L’ultima volta che un francese aveva vinto a Newport era il 2013. In quella circostanza a prevalere fu Nicolas Mahut, passato alla storia per aver giocato il match più lungo nella storia del tennis nel 2010 contro Isner: la bellezza di undici ore di partita. Oggi a riportare in terra transalpina l’Hall of Fame Open è Adrian Mannarino. Il trentacinquenne di Soisy-sous-Montmorency ha vinto il terzo titolo della sua carriera battendo in finale Alex Michelsen. 

L’ultima volta era stato al Winston-Salem, sempre su suolo statunitense, nel 2022 contro il serbo Laslo Djere.
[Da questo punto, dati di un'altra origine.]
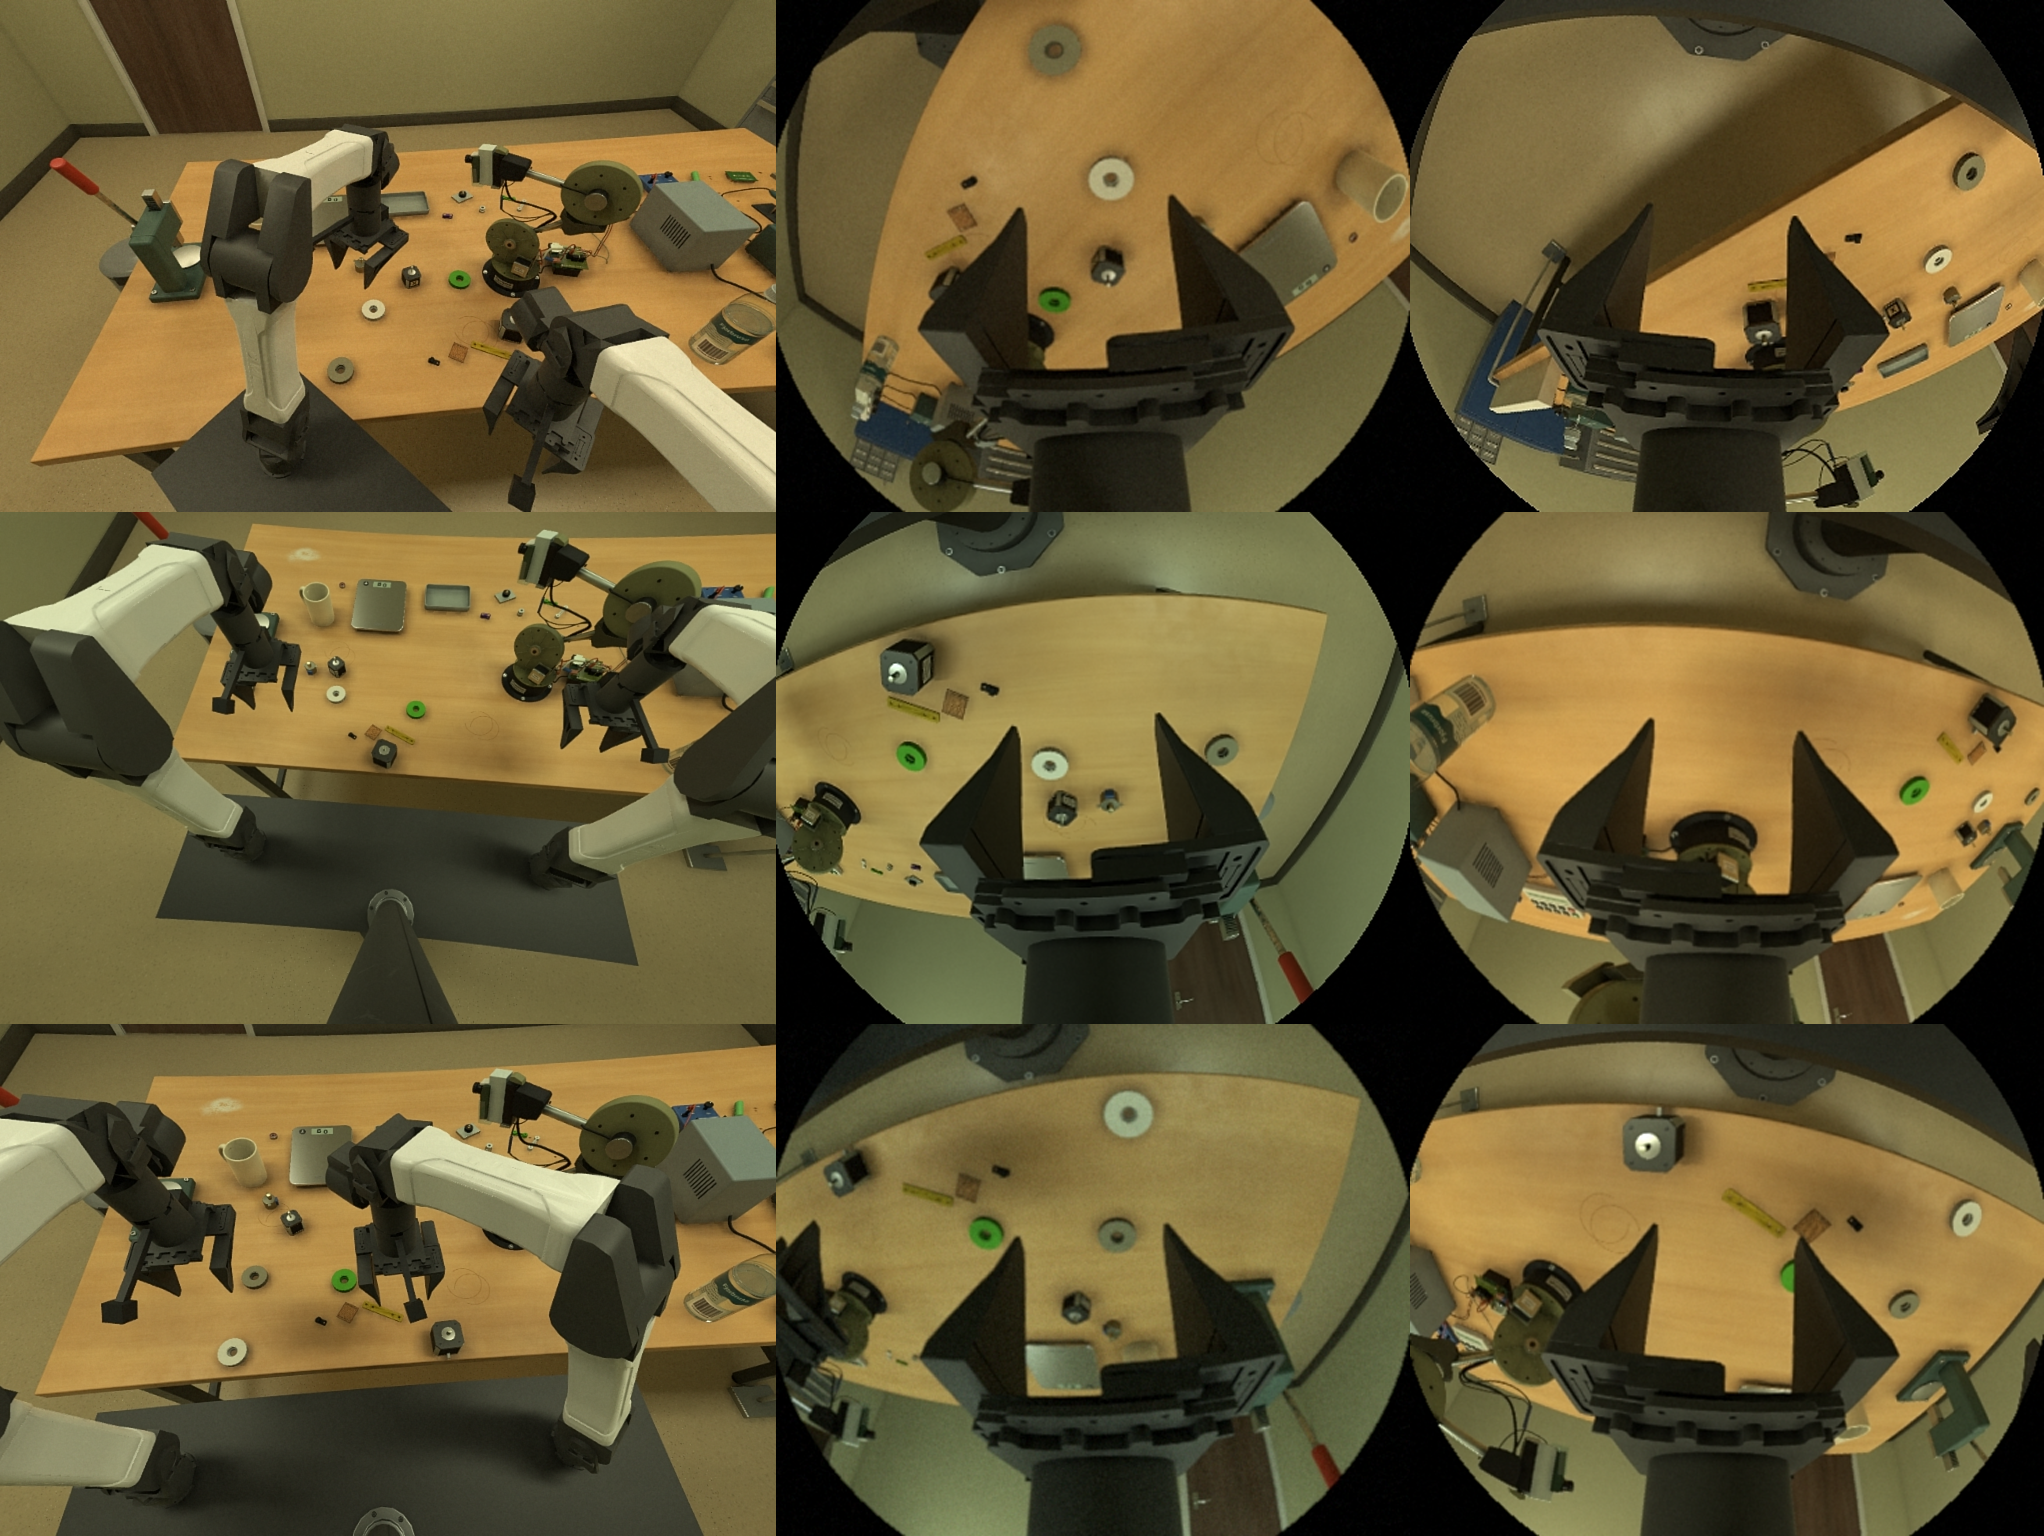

Mentre prima ancora l’altro sigillo era stato piazzato nel 2019 a Rio de Janeiro al cospetto di Felix Auger-Aliassime. Vincere a quest’età ha un sapore ancor più speciale, indice di longevità e una competitività che consente ancora di gareggiare ad alti livelli. Nell’arco del torneo californiano, Mannarino è dovuto passare anche attraverso gli australiani Rinky Hijikata e Jordan Thompson, oltre al connazionale Ugo Humbert. E raramente si è trovato in difficoltà, con un solo set concesso agli avversari e un dominio di fatto totale che ha fatto sì che meritasse ampiamente questa soddisfazione. 

“Negli Stati Uniti mi sento a casa” aveva dichiarato qualche mese fa il tennista, che oggi ha confermato questo feeling particolare anche in virtù del fatto che conosce molto bene tutti i colleghi appartenenti a questa area geografica. Un francese americanizzato, insomma. Anche perché Mannarino ha pure confessato di sentirsi a disagio nei tornei organizzati in patria: troppi amici. Meglio provare a far danni altrove, come a Newport dove è tornato a sorridere di nuovo.